Mr. President, in your speeches now, you rarely talk or mention Osama bin Laden.
Why is that?
Well, I don't know where he is.
You know, I just don't spend that much time on him, at least to be honest with you.
Early on in that case, investigators determined the strain of anthrax was of the AIMS strain and therefore must have been perpetrated by someone working within the U.S., not by a foreign actor.
But even with that knowledge, Colin Powell was sent to the U.N. with a vial full of white powder to gain support for the Iraq War.
The FBI, overseen by Robert Mueller at the time, by the way, Made all sorts of bumbles.
Initially, they pinned the letters on a retired bioweapons scientist named Stephen Hatfield.
Hatfield would later win a $4.6 million settlement in 2008 for being wrongly accused, but only after his reputation had been thoroughly destroyed.
The FBI then pinned the attacks on a man named Bruce Ivins, a senior biodefense researcher at Maryland's Fort Detrick military installation.
He would commit suicide shortly thereafter.
The only evidence the FBI offered linking Ivins to the attacks was an empty flask they say Ivins used to grow the Ames strain on his downtime.

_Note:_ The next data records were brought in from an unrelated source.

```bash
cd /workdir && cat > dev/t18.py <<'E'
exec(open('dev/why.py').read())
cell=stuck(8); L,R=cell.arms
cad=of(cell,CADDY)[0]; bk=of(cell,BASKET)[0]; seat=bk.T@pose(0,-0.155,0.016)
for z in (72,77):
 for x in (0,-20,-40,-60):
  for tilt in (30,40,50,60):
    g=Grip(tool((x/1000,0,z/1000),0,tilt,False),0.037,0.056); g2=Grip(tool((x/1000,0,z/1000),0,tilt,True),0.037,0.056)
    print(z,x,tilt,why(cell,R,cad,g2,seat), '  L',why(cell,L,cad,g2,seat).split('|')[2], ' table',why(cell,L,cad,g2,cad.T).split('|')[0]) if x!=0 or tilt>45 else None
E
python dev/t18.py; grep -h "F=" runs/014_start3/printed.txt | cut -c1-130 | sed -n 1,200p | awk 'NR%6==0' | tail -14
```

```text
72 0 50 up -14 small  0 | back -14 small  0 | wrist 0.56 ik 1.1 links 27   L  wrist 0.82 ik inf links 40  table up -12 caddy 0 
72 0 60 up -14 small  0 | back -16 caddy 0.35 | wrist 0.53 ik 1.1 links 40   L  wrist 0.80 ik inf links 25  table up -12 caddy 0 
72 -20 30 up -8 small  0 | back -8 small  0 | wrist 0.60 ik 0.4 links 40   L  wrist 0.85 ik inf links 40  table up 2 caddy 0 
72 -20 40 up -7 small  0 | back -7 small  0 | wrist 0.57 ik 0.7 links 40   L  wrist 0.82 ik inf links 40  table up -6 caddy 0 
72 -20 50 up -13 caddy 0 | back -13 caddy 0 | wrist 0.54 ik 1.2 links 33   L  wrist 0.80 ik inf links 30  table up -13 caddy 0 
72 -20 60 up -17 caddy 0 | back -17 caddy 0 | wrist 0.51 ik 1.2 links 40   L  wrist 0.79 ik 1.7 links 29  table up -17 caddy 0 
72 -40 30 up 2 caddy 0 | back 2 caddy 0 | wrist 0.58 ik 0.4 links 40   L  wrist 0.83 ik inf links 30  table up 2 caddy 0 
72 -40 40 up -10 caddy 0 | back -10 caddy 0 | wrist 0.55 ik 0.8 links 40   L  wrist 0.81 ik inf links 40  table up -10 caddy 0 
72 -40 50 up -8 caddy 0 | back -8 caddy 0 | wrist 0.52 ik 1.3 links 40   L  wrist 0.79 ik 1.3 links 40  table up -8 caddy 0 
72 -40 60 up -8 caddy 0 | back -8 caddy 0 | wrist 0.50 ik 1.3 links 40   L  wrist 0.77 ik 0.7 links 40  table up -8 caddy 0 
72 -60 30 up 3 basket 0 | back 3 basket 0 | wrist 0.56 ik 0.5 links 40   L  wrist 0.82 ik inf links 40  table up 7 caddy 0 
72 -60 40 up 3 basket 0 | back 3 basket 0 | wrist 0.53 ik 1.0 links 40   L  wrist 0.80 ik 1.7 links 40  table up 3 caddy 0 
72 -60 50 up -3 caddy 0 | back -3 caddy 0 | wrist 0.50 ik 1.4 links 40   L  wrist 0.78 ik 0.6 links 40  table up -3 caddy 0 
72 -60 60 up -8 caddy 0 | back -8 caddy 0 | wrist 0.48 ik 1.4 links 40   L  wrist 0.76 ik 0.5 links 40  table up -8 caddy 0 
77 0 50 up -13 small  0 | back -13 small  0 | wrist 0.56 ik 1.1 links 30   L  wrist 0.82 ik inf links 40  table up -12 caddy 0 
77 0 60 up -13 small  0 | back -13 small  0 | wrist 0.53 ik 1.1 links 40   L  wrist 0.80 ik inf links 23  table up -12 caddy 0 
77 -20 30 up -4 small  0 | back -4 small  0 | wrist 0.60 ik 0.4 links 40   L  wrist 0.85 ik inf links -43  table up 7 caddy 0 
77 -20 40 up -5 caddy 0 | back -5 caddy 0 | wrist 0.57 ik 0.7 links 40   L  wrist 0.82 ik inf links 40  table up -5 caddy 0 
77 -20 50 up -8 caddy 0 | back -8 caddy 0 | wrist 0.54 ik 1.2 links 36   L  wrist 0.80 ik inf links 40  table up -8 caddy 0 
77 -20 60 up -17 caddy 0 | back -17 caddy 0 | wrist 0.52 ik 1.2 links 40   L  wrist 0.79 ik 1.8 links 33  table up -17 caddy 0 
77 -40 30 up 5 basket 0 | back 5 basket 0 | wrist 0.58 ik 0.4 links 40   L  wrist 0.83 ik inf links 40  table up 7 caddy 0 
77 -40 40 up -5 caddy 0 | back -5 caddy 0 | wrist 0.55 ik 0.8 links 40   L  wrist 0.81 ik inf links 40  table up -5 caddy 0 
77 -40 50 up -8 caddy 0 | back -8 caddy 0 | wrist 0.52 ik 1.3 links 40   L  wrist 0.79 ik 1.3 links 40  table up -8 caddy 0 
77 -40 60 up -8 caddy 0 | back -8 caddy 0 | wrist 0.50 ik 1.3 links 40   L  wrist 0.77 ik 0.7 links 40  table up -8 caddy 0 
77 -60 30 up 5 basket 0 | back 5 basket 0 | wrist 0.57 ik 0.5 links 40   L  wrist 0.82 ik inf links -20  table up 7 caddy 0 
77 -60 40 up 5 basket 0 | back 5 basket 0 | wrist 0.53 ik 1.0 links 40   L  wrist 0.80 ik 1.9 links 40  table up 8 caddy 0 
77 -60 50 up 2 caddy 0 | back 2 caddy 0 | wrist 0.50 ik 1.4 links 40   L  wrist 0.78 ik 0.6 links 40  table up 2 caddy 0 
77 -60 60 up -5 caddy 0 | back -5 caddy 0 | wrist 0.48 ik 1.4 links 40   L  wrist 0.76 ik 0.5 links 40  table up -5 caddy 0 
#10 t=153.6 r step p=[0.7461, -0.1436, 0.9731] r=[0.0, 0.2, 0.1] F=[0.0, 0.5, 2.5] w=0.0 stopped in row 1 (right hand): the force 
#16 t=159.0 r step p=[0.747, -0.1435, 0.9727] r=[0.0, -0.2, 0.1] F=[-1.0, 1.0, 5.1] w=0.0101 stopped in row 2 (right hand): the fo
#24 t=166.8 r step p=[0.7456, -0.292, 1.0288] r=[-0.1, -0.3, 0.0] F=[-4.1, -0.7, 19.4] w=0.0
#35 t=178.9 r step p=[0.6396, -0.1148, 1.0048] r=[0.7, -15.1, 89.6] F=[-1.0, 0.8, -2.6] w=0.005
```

However, people familiar with what it would take to grow a colony of anthrax the size that was used in these attacks said it would be impossible that Ivins could do that on his own time without being noticed.
And in 2011, after the FBI had formally closed its investigation, the National Academy of Sciences concluded that the anthrax found in the flask could not be traced back to anthrax contained in the letters, and they cast doubt on the FBI's findings.